Senador Magno Malta (PR-ES)
Senador Magno Malta (PR-ES)
Os senadores Magno Malta (PR-ES) e Demóstenes Torres (DEM-GO), presidente e relator da Comissão Parlamentar de Inquérito (CPI) da Pedofilia , ouviram nesta segunda-feira, 12, duas adolescentes vítimas de abuso sexual no município de Niquelândia (GO). As jovens confirmaram denúncias contra o prefeito do município, Ronan Rosa Batista, vereadores e secretários municipais de terem se utilizado da máquina pública para aliciar menores.

"Atualmente é punido quem alicia, quem agencia. Quem usou [teve relações sexuais] não tem punição prevista em lei. A partir de agora, ouviremos os envolvidos e, se necessário, faremos uma acareação", disse o presidente da CPI, que sugeriu a possibilidade de colocar o prefeito frente a frente com as jovens.

Logo após ouvir as duas adolescentes, que hoje estão com 15 anos, o relator Demóstenes Torres assinalou que, entre os objetivos da CPI, está o de tornar crime, assim como são o aliciamento e o agenciamento de menores para prostituição, também a prática sexual com crianças e adolescentes.

"É um completo desvirtuamento; as pessoas que tinham por obrigação dar proteção a elas, acabaram por prostituí-las", indignou-se o parlamentar.
Ainda nesta terça-feira, 13, a comissão pretende colher, na sala 13 da Ala Alexandre Costa, do Senado, o depoimento do prefeito e, em seguida, deverá convocar os vereadores denunciados, inclusive os que já foram condenados pela Justiça.

O caso veio a público em 2007, quando alguns políticos locais foram condenados pelo Ministério Público local. Já o Ministério Público de Goiás, conforme salientou Demóstenes, teve entendimento diverso, o que livrou o prefeito da condenação.
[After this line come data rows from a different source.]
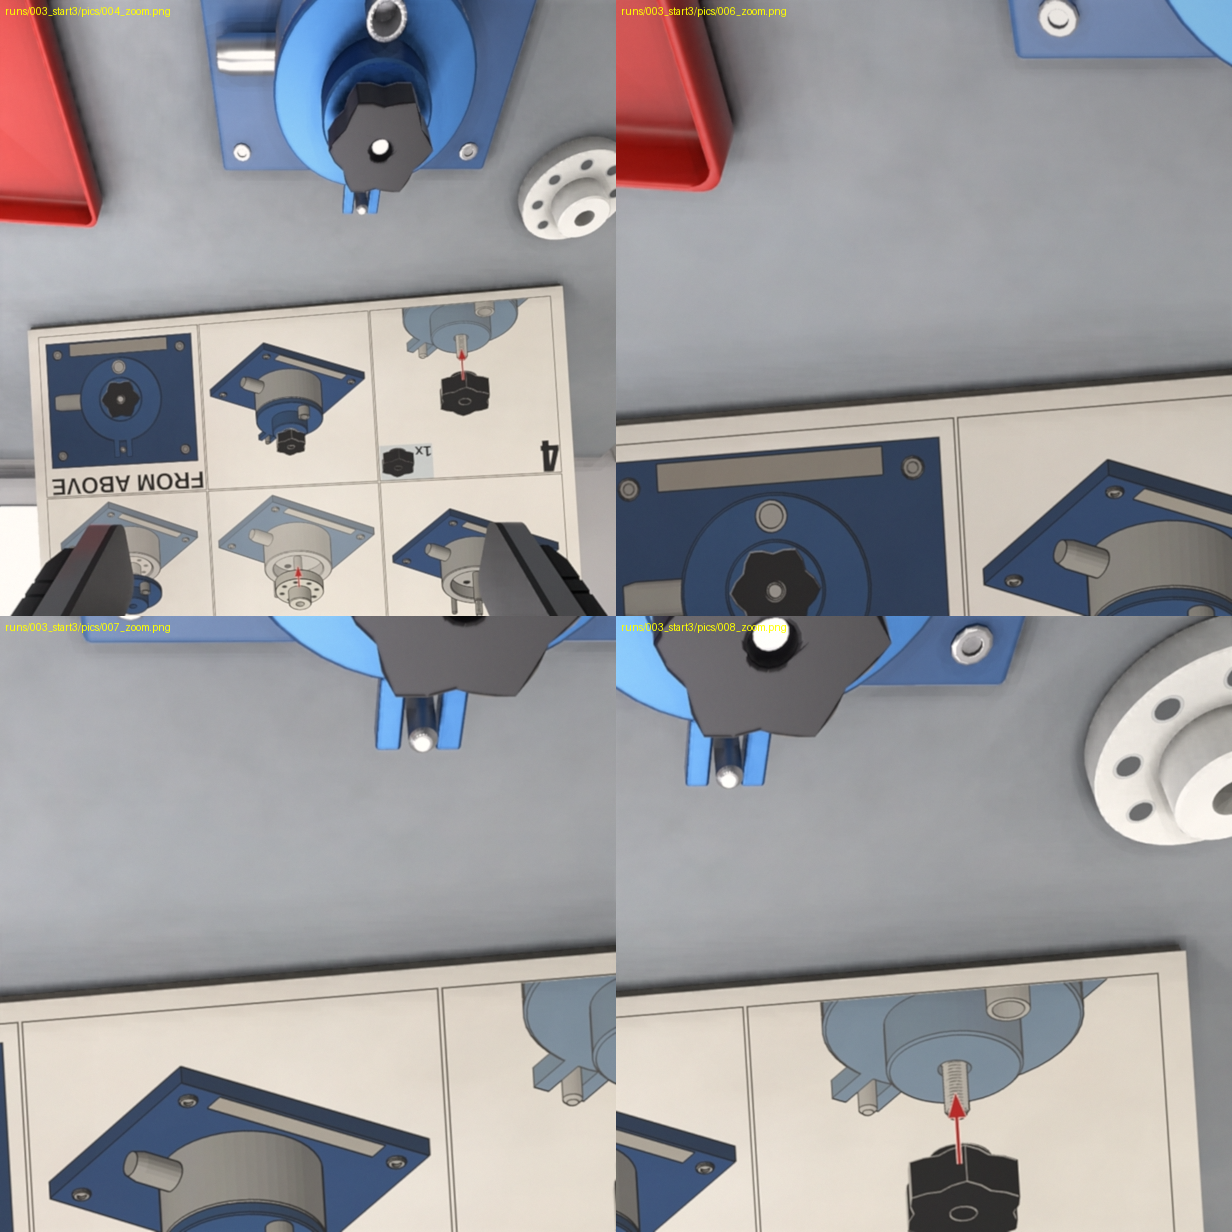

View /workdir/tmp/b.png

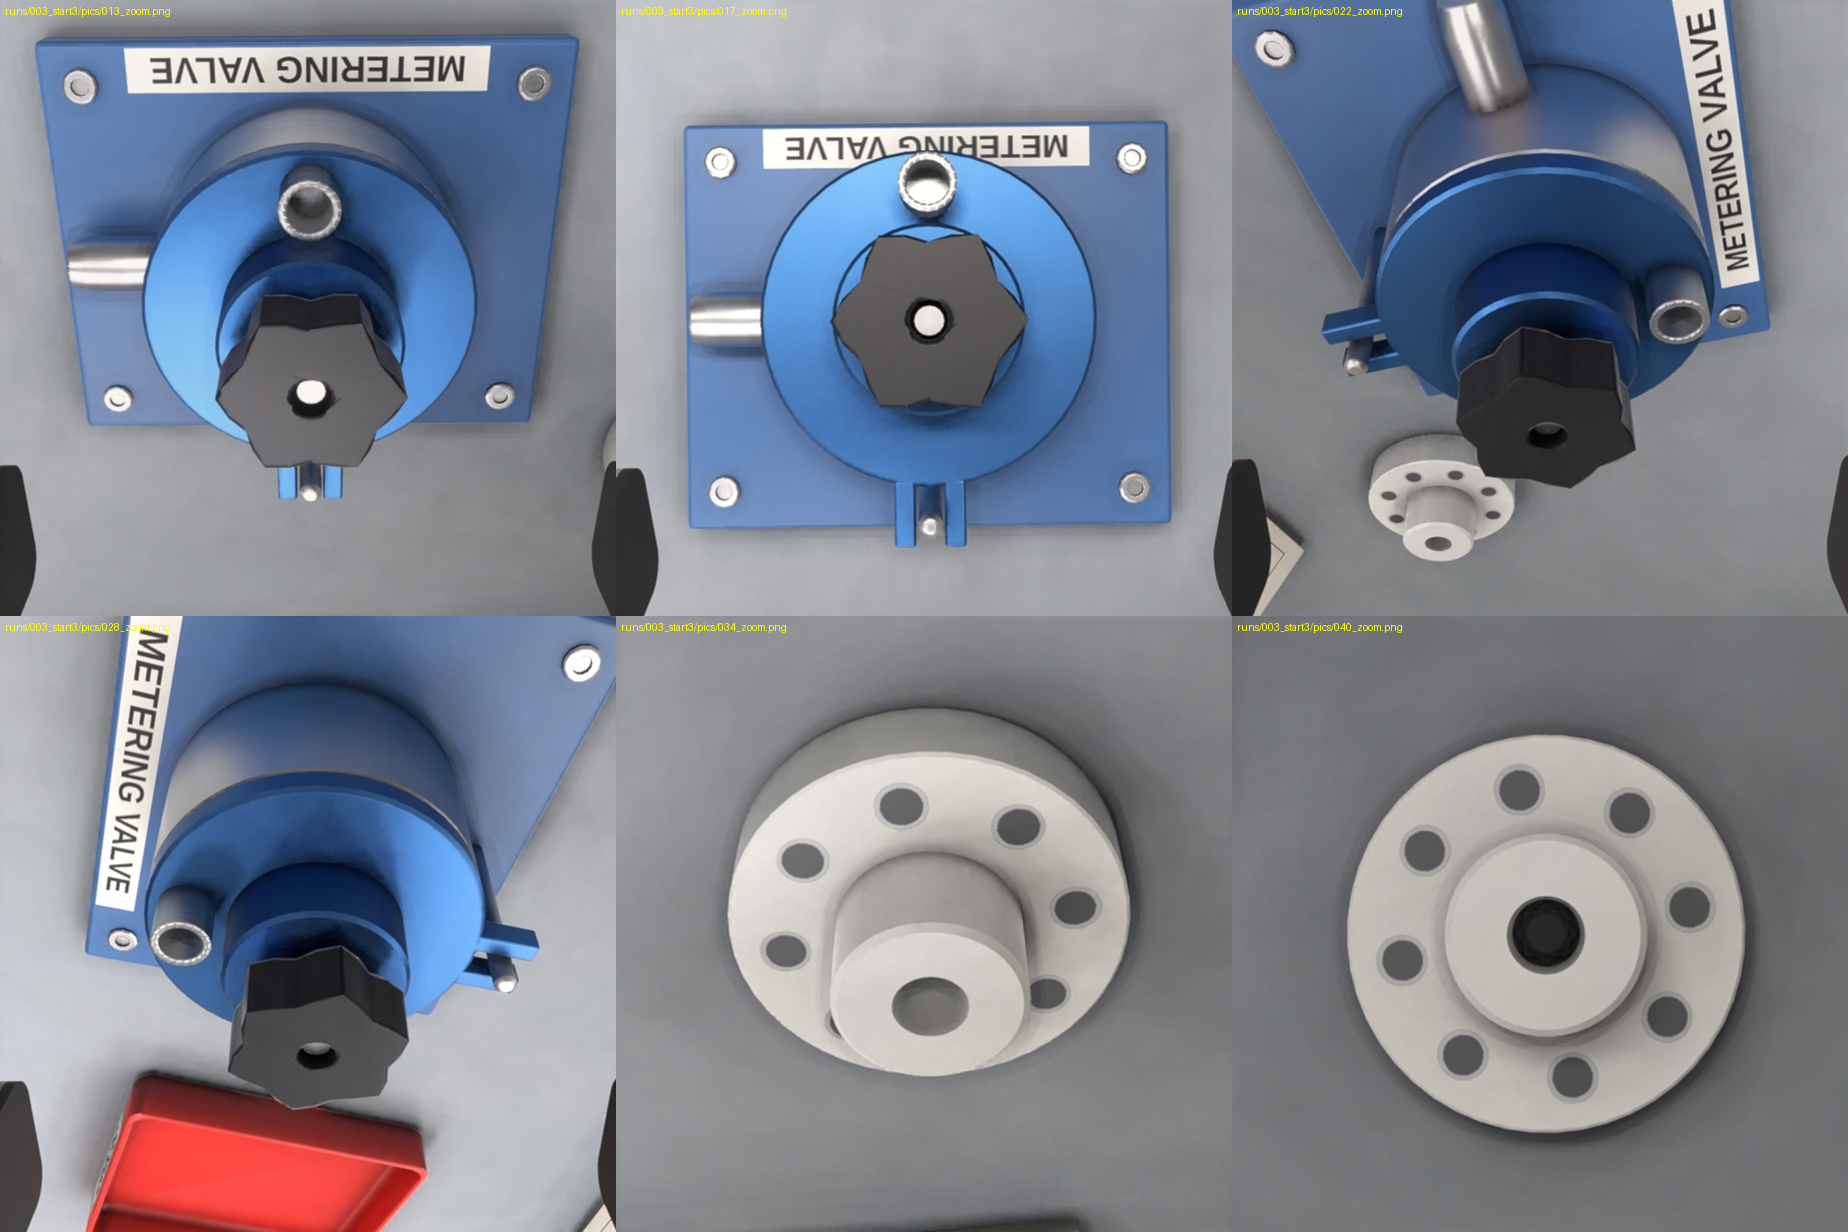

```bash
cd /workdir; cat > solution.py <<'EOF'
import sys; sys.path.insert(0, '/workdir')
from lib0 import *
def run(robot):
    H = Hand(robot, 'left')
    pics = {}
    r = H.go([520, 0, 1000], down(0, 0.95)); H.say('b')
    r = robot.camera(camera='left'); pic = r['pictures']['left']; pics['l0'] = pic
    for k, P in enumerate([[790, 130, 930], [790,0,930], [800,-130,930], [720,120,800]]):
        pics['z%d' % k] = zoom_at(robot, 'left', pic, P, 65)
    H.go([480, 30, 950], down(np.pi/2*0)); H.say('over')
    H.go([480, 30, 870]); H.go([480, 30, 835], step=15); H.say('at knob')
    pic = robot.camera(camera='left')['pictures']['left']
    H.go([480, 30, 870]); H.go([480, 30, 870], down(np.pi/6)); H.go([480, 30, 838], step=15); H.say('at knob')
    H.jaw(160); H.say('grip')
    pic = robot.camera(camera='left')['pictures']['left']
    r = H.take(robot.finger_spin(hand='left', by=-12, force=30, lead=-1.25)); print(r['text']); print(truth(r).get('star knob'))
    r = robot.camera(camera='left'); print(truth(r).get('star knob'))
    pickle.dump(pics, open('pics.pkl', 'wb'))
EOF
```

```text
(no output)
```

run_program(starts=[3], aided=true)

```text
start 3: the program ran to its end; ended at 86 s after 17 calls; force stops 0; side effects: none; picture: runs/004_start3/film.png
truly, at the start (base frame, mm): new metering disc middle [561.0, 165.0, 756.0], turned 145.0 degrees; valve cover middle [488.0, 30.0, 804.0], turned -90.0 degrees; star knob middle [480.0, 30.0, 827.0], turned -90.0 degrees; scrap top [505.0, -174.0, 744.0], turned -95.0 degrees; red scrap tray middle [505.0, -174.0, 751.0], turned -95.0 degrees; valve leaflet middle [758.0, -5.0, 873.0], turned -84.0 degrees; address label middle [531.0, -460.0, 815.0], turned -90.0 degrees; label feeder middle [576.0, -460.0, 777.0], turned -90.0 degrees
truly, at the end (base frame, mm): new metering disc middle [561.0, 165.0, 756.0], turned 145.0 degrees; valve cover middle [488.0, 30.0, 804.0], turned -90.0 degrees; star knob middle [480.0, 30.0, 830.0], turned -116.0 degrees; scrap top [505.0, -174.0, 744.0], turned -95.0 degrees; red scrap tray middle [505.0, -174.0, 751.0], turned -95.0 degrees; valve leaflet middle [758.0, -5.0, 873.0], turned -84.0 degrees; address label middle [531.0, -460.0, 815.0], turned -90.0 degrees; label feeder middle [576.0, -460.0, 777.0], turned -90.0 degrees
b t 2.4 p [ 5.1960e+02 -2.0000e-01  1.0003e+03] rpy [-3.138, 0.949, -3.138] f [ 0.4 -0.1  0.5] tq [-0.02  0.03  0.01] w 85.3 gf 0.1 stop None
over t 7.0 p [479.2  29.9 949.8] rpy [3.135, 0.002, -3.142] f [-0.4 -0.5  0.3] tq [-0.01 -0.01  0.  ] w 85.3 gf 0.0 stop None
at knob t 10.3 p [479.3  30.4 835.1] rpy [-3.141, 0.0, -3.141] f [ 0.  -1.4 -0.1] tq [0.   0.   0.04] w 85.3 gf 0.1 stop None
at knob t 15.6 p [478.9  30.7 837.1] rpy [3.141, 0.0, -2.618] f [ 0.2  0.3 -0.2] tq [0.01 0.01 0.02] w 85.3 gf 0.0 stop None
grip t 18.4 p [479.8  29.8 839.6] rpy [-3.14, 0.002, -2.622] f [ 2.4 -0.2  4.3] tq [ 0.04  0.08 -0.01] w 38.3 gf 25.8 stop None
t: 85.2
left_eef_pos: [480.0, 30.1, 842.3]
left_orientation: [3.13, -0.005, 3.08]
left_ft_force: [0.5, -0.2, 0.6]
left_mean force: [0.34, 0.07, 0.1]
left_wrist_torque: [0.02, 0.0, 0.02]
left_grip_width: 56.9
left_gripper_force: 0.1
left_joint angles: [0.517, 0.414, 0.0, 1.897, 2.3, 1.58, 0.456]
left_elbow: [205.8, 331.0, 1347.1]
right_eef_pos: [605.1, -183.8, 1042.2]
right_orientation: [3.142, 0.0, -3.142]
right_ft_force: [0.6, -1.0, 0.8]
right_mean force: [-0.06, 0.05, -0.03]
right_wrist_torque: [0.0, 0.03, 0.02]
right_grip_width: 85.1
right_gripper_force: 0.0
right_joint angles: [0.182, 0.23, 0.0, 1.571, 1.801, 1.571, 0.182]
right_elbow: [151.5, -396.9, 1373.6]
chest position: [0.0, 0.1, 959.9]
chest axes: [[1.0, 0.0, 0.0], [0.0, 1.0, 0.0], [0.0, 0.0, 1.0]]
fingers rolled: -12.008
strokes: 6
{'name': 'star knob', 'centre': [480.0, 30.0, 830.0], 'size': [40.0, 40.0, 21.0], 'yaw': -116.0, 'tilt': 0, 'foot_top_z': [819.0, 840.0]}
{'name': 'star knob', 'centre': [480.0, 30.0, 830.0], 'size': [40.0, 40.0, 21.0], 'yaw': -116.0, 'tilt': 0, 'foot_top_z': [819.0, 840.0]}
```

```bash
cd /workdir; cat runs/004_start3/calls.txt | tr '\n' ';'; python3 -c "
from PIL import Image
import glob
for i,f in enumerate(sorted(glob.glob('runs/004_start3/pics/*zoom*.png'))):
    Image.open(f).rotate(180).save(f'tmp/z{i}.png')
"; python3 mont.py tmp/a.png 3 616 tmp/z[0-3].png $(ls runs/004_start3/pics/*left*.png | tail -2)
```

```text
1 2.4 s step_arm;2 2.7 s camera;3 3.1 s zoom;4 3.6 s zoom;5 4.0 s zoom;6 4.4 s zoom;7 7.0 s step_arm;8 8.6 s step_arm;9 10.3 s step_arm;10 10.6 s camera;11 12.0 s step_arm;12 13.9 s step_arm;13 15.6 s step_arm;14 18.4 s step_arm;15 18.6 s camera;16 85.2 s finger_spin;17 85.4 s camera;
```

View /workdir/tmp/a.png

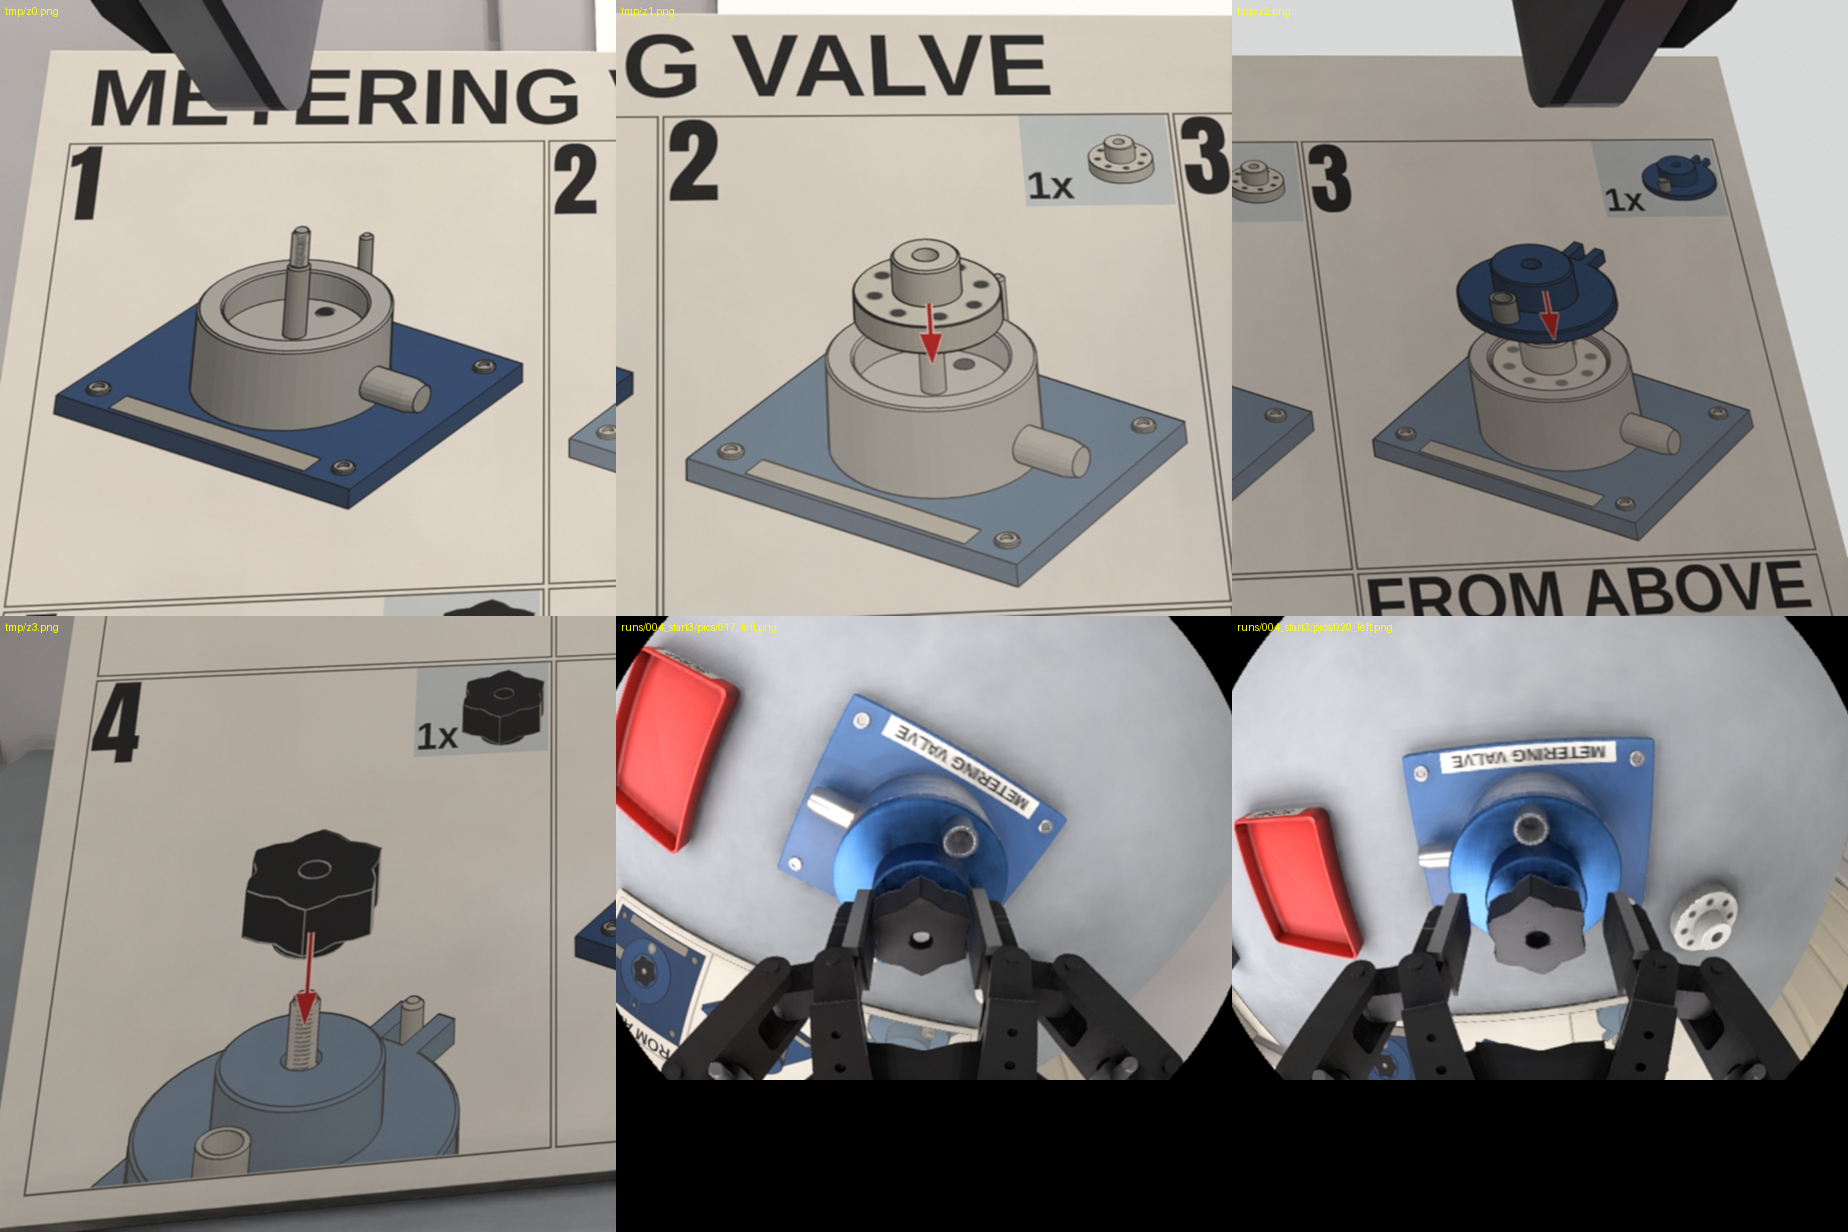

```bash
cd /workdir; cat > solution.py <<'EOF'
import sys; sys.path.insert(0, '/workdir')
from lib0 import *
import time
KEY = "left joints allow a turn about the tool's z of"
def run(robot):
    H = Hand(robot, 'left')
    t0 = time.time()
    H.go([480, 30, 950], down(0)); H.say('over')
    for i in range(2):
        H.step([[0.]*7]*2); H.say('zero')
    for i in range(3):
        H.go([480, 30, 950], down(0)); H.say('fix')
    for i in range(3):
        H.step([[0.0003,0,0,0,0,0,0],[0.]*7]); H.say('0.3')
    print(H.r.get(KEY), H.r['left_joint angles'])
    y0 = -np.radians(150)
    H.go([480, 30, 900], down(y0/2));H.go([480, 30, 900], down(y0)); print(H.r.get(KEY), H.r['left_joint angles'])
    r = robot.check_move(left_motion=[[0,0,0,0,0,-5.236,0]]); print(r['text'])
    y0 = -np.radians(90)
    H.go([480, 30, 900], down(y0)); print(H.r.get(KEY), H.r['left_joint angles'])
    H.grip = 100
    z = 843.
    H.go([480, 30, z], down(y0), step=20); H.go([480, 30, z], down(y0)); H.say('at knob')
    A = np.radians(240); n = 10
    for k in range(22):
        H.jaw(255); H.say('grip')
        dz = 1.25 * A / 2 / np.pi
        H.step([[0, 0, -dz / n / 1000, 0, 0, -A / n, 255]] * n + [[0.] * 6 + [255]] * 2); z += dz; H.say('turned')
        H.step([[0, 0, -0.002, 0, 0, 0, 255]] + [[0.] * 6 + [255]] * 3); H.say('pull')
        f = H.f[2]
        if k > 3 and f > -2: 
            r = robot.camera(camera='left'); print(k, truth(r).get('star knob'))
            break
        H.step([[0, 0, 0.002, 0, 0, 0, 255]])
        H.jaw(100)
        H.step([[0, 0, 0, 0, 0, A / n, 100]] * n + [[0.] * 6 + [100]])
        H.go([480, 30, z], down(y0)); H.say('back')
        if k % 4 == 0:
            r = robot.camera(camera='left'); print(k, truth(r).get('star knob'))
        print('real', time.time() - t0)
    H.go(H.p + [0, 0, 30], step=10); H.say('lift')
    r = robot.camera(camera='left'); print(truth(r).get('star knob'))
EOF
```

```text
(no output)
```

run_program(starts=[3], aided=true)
Neste momento, há uma ação civil pública em curso no Ministério Público do Estado de Goiás contra o prefeito Ronan Batista por improbidade administrativa.

Clifford

Também está prevista, para esta terça-feira, 13, uma audiência da comissão com o embaixador dos Estados Unidos no Brasil, Clifford Sobel, na sede da embaixada, para solicitar auxílio na elucidação do "caso Clifford". O caso aconteceu no Rio de Janeiro no começo de abril deste ano, quando a operaçao "Castelo de Areia, da Polícia Civil, em conjunto com o Ministério Público do RJ, prendeu dois homens acusados de agenciar um menino de 12 anos de idade, para manter encontro sexual com o funcionário do Serviço de Imigração e Naturalização dos Estados Unidos Michael Joseph Clifford, hospedado em um hotel na orla de Copacabana. Clifford saiu do país sem ser alcançado pelos agentes da operação.